Agra/New Delhi: Vaisakha 21, 1928 / May 11, 2007

The Indian Air Force today phased out its Canberra aircraft after fifty years of its glorious service. The phasing out ceremony was held at Air Force Station Agra and was presided over by the Chief of Air Staff, Air Chief Mshl FH Major. The ceremony comprised the fly past by the mighty bombers and concluded with the handing over of ‘form 700’ to the Chief by Wg Cdr Mathur, the CO of Canberra Squadron.

For over fifty years, the Canberra has been a familiar sight the world over, both in war and peace. Designed in 1944 to meet a specification for a jet bomber, the Canberra has had an unrivalled history in the world of military aviation. During its lifetime the Canberra equipped over sixty RAF squadrons plus a number of special flights. It was license built both in Australia and the USA, in the latter as the B-57, some 400 odd were built. It also proved a best seller overseas, being operated by seventeen air forces, and seeing active service with many of them. No. 5 squadron IAF was the first to equip with the Canberra Bomber in May 1957, and by 1959 two more squadrons, No 16 and 35, had become operational on type. The eight PR-57s were operated by 106 SR Squadron, while the T-54s were formed into a jet bomber Operational conversion Unit, namely JBCU. The Canberras were mostly based at Agra. Target- towing version was added to the inventory of the IAF in 1975.

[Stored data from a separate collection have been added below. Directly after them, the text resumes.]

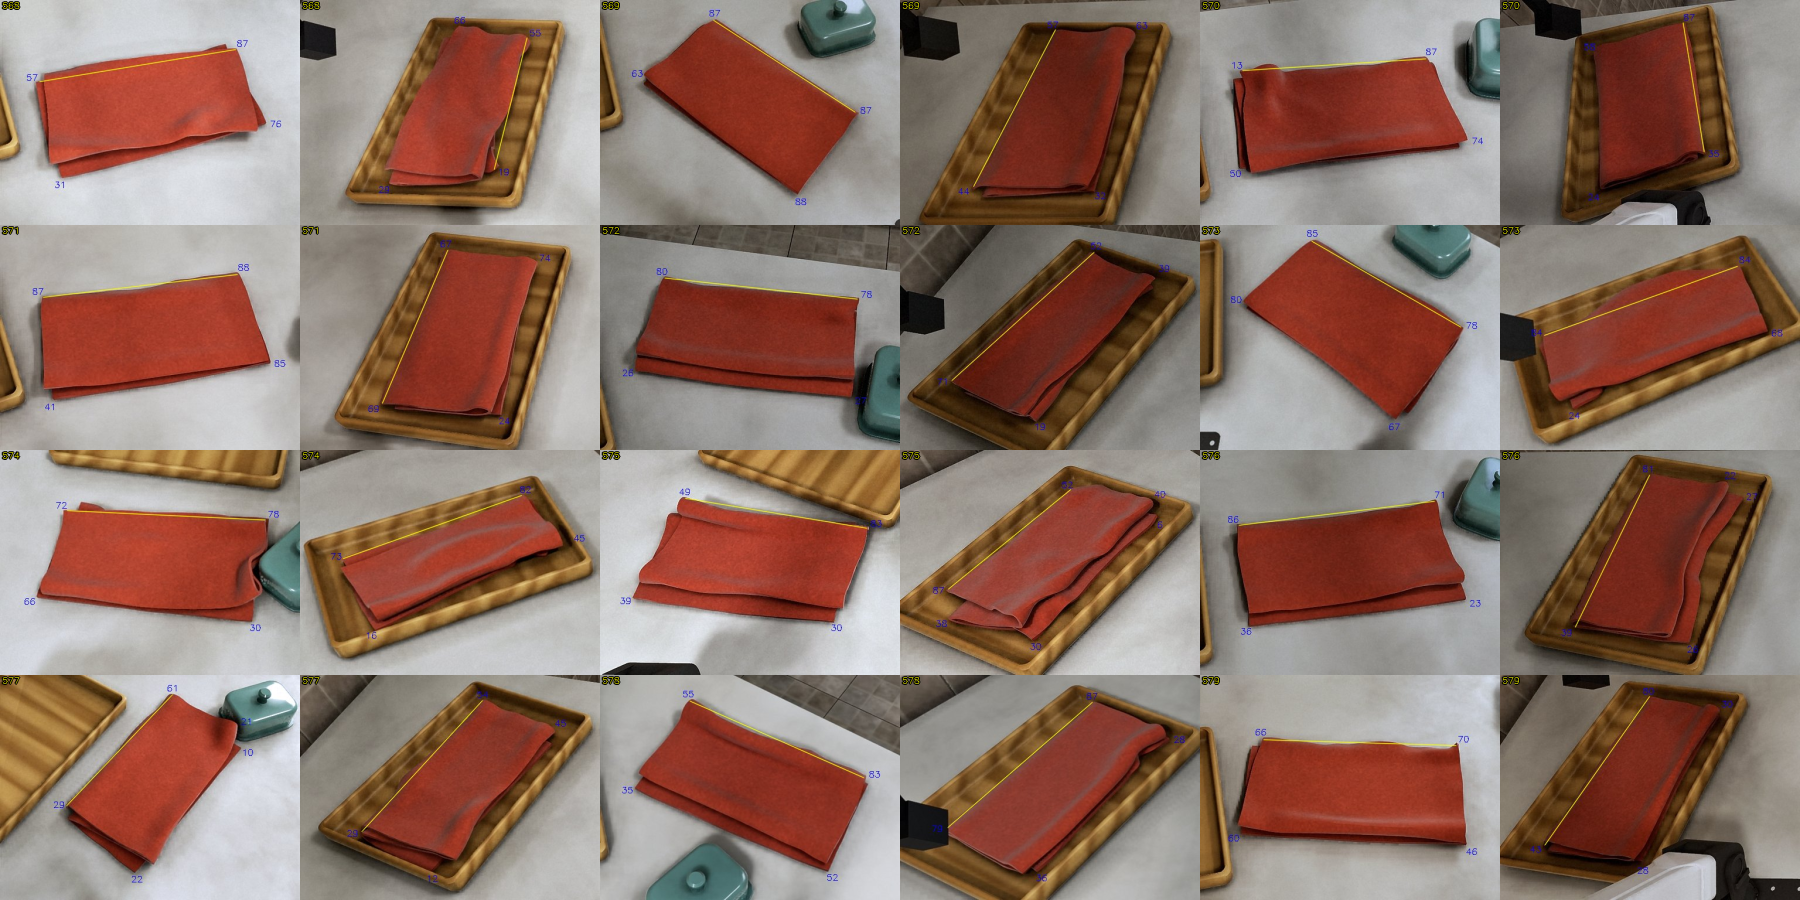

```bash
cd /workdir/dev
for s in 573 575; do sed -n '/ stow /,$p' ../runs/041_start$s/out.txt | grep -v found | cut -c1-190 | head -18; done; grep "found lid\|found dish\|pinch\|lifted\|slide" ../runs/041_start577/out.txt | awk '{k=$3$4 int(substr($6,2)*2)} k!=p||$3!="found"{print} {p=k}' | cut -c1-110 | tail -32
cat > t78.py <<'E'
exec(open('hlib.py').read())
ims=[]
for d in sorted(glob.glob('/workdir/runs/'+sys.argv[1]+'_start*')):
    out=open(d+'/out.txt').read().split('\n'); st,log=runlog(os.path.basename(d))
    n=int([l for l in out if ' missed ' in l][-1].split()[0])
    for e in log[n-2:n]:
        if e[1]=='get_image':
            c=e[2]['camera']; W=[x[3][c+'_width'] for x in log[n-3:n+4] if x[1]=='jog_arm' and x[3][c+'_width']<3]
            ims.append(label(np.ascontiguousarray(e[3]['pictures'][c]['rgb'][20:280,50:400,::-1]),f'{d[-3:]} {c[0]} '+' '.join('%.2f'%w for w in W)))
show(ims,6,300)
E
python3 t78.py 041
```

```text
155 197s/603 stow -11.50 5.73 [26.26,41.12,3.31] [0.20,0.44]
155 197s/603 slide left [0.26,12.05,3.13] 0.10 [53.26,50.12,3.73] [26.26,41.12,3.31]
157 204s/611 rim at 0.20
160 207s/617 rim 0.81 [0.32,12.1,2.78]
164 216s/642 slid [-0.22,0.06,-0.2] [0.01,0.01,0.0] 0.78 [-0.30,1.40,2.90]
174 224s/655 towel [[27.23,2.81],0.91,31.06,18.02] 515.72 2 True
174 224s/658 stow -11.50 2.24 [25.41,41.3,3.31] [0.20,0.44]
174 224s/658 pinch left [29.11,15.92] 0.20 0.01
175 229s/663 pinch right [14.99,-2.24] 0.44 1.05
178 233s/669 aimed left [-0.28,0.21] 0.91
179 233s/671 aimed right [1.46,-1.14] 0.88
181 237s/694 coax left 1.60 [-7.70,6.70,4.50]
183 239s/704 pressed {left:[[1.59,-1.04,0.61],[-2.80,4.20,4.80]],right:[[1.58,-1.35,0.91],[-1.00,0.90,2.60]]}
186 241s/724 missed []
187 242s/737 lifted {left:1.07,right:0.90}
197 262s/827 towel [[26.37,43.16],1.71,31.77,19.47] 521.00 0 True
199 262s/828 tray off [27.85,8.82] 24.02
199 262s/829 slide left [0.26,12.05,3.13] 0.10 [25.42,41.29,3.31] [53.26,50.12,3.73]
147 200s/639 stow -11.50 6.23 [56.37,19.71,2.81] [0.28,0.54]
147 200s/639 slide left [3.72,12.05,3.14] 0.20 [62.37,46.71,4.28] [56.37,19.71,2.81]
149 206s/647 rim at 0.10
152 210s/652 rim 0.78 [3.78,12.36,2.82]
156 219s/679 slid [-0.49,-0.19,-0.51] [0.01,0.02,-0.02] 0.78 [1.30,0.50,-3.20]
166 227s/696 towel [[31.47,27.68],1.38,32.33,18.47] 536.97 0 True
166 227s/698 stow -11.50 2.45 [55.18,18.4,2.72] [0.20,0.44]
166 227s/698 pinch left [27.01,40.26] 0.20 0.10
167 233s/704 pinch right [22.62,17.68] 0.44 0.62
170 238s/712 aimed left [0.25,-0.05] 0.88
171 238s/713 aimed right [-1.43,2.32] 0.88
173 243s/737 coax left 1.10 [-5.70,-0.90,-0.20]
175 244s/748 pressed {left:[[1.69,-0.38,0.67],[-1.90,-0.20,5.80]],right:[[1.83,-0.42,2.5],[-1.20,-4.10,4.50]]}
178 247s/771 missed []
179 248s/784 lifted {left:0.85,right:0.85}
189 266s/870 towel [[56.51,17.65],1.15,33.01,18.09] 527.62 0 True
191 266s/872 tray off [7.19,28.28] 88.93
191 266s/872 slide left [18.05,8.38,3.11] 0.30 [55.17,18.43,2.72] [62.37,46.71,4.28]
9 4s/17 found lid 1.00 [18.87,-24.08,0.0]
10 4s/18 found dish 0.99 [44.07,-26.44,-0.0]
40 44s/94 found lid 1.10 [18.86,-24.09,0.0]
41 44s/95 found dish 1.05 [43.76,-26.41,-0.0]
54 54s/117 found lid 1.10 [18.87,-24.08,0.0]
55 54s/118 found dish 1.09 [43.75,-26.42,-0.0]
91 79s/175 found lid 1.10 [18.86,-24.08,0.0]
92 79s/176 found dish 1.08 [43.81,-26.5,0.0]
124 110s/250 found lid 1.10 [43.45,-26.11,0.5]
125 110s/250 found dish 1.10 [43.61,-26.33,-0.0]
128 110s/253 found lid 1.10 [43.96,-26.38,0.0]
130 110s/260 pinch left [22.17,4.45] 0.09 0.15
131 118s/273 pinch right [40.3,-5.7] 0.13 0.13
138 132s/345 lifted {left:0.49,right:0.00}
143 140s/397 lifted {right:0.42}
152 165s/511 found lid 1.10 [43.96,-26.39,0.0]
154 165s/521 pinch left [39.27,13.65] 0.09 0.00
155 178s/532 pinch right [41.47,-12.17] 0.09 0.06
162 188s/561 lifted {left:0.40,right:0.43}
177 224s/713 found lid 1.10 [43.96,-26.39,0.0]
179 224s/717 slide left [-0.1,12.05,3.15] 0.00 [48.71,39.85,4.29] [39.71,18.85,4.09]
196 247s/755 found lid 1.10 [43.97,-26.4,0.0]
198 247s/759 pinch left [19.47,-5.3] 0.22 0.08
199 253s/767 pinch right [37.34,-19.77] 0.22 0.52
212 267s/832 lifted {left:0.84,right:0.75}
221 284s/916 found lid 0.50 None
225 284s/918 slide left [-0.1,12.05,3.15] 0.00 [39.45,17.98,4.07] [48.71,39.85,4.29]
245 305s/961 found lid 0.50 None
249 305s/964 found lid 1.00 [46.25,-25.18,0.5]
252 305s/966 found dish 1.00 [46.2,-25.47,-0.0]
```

Canberra, the only bomber of the Indian Air Force untill late seventies, came to India in 1957. An aircraft of British origin, the twin-engine jet bomber has been a proud possession of the Indian Air Force. The high altitude bomber was a force to reckon with in the then prevailing war scenario in the Indian subcontinent. Cruising at four-fifth the speed of sound at 40,000 feet, Canberra was the right weapon carrier then, to carry the war well beyond the frontiers, deep into enemy’s territory.

Canberra got the first taste of operation on 18th December 1961 when 16 Squadron and 35 squadron were tasked to carry out reconnaissance and bombing of Dabolim airfield. Canberras of No. 35 Squadron were the first jet aircraft of the IAF to bear its arsenal on an enemy. On 18 Dec 1961 the squadron dropped 60,000 lbs bombs over Dabolim airfield against the Portuguese. It is worth mentioning that the highly accurate bombing damaged only the target with no civilian causalities and the ATC and the aircraft on the dispersal were deliberately not targeted. By the 20th Goa had been reclaimed.

The Belgian Congo broke out in political turmoil in 1961 and the UNO was called in for help. When the situation in Katanga (UHHQ) and the capital Leopoldville worsened, India was requested to send strike aircraft on behalf of United Nations. Earmarked for this task was the proud No. 5 squadron. On October 9th 1961, under the command of Wg Cdr A Suares with twelve aircrew and ninety support personnel, six Canberra aircraft took off from Agra for Ndjili airport, Leopoldville over 6000 km away via Jamnagar and Nairobi as the first ever Indian Fighter bomber contingent to take part in UN operations. The Canberras were a major contributor towards the UN aim of establishing peace in Congo.

Through the Canberras stood down in the Chinese conflict and did not fly any combat sorties, recce sorties till went through. The Canberras flew 22 Photo Recce missions between 13 Oct to 11 Nov 1962 totaling more than fifty hours. Areas of Aksai chin and Eastern sector were covered to monitor enemy encroachment. The Canberras performed magnificently in the conflict.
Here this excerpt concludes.